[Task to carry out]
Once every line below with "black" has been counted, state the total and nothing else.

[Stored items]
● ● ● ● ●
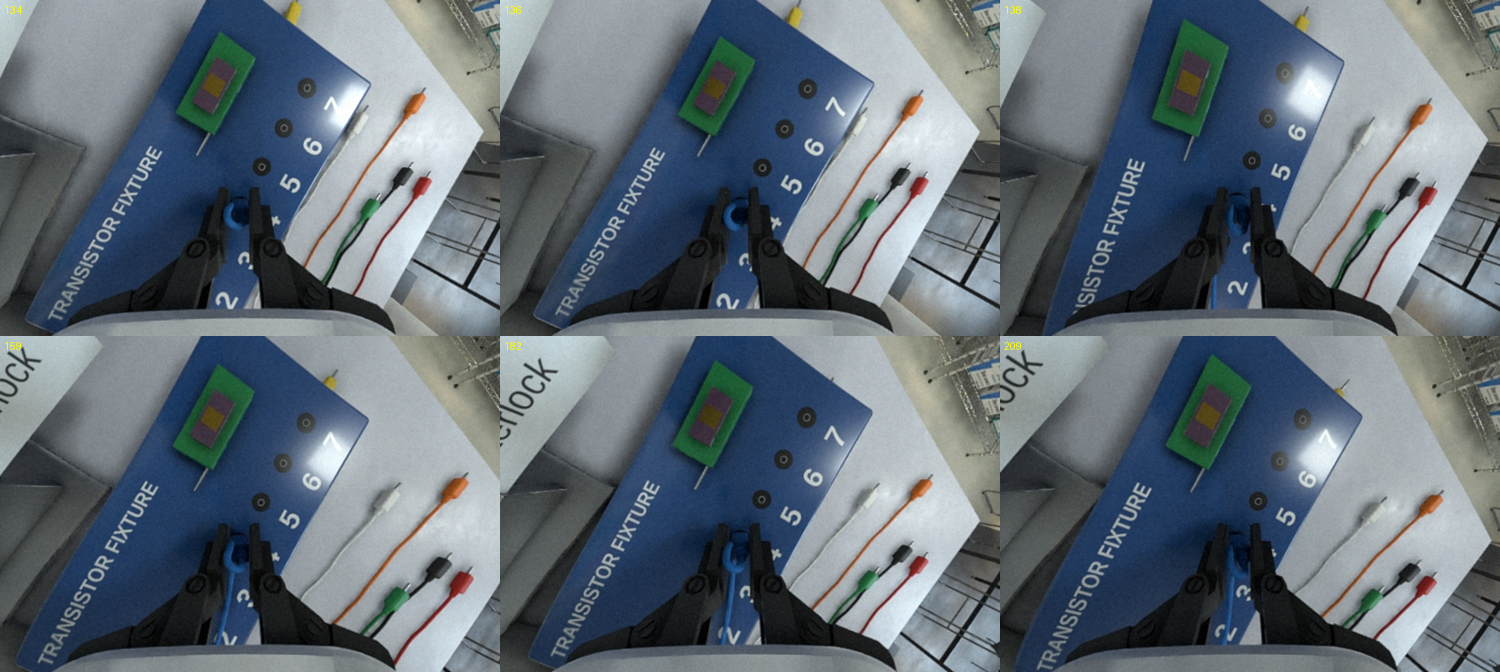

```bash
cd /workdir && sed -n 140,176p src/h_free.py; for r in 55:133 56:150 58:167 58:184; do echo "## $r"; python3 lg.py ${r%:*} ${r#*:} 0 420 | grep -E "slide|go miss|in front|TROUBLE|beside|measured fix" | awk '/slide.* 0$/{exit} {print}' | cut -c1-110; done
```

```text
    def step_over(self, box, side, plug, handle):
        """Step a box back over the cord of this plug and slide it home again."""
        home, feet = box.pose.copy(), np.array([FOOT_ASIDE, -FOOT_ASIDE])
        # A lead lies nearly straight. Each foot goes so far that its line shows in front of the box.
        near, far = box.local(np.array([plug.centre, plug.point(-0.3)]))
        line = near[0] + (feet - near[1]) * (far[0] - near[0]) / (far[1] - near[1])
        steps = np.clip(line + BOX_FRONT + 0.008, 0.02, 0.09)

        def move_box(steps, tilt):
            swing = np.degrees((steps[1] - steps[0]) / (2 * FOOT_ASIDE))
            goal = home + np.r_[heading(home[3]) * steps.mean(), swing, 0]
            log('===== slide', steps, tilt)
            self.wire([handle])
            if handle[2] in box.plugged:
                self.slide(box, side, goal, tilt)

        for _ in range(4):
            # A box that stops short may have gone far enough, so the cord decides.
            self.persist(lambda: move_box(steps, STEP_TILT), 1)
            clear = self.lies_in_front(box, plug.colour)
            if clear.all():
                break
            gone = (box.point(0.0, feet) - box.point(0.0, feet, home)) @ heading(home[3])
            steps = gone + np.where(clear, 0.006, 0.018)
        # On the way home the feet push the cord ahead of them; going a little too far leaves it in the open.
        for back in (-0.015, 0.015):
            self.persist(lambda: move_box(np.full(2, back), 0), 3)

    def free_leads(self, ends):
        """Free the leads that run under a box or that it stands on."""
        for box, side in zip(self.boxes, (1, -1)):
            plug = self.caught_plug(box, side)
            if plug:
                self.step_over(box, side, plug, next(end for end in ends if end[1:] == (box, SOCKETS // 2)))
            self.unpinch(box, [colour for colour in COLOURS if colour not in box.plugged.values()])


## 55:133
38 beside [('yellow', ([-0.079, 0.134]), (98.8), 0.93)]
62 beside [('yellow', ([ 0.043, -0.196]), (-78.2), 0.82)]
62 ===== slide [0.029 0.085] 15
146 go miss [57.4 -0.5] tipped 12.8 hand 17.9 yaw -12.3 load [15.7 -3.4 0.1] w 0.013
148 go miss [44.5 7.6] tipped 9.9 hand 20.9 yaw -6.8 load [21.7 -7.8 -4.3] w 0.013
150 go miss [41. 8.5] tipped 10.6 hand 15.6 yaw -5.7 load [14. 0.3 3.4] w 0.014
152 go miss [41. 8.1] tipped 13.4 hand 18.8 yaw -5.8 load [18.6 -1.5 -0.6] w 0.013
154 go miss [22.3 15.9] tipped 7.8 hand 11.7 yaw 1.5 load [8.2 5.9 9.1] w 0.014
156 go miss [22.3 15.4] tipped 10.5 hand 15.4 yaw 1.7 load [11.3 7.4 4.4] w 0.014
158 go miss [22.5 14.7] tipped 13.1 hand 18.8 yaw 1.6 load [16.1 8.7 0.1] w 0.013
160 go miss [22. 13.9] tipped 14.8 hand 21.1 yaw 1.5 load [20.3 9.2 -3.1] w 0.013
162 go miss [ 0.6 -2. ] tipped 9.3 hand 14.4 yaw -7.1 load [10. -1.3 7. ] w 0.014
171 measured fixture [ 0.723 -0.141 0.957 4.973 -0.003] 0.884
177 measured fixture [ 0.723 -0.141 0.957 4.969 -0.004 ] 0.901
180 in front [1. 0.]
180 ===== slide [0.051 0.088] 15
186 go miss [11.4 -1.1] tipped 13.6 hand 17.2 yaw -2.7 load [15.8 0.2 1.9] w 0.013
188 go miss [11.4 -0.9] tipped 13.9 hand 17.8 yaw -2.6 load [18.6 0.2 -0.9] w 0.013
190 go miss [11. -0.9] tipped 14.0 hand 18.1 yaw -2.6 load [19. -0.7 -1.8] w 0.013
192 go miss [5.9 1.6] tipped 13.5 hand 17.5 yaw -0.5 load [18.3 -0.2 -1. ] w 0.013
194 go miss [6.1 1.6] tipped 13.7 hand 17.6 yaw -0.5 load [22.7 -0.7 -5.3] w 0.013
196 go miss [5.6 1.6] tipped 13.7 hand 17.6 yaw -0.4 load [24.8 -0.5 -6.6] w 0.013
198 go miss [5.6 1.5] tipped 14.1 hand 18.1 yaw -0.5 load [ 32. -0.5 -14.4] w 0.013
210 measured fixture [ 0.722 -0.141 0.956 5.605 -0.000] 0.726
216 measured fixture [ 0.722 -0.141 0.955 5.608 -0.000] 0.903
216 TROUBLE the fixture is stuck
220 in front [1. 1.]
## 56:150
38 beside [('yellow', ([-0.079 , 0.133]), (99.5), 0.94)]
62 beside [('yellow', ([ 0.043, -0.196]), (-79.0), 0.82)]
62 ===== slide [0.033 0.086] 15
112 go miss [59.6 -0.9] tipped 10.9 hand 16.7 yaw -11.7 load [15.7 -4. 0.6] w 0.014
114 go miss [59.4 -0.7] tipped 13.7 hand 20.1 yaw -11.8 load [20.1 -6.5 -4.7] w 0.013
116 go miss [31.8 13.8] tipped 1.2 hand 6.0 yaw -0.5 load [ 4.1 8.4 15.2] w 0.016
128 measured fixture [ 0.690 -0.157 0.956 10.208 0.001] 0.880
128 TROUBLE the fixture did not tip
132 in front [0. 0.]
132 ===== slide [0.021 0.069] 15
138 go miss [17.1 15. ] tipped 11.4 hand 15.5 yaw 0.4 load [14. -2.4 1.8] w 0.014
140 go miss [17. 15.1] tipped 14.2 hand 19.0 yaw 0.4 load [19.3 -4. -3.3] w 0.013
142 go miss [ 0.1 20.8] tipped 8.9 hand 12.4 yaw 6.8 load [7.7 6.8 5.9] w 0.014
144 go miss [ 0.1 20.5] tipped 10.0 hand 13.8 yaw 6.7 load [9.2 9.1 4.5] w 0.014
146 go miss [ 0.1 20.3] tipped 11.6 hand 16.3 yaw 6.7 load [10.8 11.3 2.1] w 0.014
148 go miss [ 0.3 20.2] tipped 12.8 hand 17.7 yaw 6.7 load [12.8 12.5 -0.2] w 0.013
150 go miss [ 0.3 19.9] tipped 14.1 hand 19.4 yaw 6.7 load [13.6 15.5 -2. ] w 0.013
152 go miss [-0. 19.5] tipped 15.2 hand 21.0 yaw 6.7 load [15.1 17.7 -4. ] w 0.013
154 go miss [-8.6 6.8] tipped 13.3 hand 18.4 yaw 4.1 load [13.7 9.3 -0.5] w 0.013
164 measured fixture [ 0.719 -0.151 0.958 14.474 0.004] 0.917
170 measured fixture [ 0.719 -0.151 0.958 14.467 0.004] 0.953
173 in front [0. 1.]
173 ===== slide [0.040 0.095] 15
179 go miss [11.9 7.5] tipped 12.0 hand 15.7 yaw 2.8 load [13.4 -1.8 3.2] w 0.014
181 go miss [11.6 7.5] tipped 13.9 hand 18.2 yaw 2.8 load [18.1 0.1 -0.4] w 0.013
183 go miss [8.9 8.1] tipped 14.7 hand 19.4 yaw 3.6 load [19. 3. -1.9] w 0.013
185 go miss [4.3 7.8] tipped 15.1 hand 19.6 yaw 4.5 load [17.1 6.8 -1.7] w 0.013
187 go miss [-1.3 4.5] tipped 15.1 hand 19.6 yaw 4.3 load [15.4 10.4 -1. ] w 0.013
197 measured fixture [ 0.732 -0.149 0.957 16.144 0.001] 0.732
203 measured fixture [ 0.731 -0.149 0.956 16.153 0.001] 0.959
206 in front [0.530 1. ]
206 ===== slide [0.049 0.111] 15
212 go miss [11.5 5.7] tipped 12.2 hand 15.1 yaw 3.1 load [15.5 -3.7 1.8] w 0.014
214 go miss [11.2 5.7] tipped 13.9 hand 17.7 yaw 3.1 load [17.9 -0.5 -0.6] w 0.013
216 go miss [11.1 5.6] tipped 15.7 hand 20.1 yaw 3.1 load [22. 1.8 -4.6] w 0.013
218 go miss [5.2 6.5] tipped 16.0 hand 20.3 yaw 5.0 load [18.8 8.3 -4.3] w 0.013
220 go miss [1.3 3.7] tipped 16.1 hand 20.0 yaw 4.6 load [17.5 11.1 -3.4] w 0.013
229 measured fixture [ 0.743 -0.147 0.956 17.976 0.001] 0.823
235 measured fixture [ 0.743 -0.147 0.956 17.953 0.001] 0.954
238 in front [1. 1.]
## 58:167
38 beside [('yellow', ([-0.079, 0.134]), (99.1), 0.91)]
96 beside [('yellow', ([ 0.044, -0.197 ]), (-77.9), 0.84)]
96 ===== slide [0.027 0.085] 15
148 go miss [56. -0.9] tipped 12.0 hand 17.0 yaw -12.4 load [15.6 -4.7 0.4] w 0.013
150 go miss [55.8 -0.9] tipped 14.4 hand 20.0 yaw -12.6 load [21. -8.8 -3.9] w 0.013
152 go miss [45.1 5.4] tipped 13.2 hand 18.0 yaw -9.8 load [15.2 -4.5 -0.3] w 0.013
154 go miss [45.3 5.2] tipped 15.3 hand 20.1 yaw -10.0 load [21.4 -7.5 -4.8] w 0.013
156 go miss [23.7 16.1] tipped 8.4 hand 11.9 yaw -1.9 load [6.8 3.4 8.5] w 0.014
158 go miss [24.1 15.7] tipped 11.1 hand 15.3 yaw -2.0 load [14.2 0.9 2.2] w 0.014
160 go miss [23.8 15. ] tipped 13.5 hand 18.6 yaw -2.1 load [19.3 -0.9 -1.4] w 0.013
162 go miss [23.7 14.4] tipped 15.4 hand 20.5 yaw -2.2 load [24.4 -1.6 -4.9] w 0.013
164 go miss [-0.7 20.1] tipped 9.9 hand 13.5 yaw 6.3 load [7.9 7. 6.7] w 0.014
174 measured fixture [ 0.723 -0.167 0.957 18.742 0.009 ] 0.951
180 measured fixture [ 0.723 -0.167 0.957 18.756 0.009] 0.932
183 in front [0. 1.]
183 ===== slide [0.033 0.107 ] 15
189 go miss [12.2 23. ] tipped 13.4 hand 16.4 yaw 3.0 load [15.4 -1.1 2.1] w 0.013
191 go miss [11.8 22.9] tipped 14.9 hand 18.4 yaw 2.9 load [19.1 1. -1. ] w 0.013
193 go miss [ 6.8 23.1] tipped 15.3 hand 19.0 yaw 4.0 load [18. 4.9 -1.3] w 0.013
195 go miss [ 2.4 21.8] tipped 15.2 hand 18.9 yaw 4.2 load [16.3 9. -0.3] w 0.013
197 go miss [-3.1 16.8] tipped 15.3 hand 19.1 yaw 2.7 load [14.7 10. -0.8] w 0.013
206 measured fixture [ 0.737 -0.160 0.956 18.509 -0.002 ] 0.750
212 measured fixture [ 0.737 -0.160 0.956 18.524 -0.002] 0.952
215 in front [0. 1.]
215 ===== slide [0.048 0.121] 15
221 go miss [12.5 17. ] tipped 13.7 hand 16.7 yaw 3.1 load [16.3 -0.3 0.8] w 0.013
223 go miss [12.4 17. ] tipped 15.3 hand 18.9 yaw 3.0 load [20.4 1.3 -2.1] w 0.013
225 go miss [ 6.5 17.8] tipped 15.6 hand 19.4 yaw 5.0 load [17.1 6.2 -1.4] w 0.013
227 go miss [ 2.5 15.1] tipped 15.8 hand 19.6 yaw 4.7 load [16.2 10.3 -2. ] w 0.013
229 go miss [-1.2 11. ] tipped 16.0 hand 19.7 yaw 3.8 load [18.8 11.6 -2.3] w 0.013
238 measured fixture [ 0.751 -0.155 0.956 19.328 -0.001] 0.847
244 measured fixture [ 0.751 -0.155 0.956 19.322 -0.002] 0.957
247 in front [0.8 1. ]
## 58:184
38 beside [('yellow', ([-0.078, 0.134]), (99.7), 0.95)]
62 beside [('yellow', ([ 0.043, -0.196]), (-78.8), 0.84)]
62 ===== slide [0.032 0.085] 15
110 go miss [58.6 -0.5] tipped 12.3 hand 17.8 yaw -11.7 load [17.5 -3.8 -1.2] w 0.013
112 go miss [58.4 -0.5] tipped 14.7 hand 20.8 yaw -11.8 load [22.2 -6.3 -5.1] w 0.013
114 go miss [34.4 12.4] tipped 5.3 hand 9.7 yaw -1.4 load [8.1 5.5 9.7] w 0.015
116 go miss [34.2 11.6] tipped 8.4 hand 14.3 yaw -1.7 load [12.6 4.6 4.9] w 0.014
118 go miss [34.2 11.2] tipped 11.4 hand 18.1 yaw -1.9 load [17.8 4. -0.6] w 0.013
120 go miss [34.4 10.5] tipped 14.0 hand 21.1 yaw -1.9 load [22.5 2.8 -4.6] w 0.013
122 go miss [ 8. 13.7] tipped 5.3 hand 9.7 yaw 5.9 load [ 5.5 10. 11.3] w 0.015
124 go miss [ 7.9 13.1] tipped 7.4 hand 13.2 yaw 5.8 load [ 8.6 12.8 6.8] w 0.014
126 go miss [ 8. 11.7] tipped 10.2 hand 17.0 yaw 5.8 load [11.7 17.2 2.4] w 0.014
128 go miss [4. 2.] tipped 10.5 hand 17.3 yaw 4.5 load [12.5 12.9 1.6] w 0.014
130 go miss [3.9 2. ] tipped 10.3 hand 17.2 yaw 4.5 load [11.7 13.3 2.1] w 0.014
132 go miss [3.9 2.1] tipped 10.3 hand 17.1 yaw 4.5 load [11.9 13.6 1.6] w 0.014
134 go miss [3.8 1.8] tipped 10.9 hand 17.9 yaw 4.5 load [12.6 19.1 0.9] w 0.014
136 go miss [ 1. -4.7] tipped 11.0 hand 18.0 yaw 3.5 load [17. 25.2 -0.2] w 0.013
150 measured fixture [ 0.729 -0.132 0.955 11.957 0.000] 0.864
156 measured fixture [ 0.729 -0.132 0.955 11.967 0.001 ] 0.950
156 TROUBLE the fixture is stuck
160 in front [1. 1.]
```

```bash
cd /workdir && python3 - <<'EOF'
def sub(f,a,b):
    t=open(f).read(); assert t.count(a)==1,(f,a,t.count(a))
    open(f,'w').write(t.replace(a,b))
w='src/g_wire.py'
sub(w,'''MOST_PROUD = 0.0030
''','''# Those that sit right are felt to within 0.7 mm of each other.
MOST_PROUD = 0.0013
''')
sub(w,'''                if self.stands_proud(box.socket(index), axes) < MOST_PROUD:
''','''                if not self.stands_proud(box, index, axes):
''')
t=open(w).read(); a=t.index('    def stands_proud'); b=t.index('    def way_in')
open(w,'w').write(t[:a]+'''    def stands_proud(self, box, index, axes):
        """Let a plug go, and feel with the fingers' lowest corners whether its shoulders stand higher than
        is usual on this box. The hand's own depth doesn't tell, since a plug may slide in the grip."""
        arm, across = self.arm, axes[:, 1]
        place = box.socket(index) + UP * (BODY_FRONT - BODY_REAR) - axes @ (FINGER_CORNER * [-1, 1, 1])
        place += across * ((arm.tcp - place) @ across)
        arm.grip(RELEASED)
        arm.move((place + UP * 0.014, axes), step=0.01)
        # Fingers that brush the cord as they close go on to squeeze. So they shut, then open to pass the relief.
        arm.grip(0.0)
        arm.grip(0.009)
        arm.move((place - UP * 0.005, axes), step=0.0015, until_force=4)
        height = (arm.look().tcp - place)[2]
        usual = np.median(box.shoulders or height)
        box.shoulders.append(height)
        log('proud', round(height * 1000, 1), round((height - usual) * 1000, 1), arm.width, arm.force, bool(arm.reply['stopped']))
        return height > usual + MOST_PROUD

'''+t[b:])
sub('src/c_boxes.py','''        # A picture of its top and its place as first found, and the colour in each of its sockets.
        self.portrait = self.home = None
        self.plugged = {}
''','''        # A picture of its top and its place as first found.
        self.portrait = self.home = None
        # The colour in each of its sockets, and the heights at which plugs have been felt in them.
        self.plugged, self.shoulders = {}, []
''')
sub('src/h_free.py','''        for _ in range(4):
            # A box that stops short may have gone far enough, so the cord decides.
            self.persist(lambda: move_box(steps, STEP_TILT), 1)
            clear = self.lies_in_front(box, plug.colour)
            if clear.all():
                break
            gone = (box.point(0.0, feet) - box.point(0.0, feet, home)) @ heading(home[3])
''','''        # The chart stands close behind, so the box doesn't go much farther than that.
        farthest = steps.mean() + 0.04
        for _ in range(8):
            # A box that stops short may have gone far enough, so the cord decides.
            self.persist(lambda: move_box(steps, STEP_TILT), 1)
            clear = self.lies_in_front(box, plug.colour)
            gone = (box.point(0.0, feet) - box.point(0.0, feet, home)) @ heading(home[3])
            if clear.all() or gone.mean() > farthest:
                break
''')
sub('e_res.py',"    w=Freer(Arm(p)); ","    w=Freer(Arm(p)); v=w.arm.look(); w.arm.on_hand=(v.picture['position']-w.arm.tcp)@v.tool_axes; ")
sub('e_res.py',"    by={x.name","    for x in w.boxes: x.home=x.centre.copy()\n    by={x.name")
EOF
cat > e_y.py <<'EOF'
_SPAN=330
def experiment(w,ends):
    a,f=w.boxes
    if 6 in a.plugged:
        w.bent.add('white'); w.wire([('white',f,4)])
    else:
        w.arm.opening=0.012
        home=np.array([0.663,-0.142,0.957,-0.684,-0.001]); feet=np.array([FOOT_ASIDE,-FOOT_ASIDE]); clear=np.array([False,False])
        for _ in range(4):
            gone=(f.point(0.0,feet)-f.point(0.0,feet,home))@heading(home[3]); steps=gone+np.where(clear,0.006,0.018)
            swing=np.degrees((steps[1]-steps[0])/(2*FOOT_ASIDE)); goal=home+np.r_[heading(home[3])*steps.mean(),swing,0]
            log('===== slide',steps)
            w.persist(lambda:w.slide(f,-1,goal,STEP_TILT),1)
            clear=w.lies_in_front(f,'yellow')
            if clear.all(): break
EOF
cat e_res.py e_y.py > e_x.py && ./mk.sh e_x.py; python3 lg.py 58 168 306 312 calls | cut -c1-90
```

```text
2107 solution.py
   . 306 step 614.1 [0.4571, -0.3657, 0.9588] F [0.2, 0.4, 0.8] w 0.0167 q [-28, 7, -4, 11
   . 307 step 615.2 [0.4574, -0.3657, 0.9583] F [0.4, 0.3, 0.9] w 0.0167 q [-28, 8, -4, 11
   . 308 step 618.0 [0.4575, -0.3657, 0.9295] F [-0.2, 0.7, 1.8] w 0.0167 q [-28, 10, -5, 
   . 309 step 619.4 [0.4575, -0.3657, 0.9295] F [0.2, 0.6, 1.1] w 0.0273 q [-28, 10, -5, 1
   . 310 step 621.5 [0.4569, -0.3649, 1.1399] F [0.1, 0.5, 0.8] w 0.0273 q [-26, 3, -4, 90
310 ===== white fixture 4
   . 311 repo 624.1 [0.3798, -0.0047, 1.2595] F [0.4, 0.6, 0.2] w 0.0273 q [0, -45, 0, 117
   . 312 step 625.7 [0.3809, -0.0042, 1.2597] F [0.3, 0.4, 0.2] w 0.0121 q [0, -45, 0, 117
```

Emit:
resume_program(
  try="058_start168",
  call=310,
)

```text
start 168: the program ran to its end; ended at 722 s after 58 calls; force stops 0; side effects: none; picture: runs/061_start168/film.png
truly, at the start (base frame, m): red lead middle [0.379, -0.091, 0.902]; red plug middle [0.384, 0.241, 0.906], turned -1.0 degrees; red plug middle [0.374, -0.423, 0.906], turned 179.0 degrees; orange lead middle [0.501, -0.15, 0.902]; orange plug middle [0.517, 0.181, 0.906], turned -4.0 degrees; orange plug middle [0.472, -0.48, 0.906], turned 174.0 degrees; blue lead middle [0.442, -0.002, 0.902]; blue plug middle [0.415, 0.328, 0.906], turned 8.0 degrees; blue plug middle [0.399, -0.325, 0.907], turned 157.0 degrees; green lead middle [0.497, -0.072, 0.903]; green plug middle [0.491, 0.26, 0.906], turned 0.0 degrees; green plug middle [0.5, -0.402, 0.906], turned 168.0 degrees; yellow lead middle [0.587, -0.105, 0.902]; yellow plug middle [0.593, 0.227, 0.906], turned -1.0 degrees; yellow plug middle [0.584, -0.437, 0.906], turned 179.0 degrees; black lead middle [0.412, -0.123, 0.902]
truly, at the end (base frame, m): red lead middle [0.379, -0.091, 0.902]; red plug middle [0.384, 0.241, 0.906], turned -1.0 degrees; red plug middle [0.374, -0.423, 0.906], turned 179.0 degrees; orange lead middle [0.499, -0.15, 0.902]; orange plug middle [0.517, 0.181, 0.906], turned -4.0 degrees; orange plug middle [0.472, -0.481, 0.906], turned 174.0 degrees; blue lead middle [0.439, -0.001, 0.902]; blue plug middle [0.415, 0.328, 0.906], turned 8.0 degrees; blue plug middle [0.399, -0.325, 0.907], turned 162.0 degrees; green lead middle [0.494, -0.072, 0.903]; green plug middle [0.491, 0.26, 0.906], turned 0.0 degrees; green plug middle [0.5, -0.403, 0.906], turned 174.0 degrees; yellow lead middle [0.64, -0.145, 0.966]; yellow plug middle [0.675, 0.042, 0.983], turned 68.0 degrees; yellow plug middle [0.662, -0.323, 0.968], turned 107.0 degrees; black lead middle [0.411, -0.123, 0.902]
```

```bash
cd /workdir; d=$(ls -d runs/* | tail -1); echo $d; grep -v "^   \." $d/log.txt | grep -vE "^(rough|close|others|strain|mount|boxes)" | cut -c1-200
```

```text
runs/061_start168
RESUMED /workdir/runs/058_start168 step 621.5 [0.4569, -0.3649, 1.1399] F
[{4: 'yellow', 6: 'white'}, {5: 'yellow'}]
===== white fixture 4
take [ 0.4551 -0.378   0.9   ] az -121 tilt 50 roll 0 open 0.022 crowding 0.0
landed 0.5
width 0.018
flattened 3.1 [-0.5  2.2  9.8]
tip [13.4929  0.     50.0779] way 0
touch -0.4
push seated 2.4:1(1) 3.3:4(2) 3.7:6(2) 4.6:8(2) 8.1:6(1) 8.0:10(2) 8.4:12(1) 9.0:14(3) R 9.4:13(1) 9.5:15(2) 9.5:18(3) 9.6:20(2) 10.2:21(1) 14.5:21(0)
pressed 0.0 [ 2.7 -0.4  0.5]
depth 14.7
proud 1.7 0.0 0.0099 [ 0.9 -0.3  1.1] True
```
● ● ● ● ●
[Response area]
2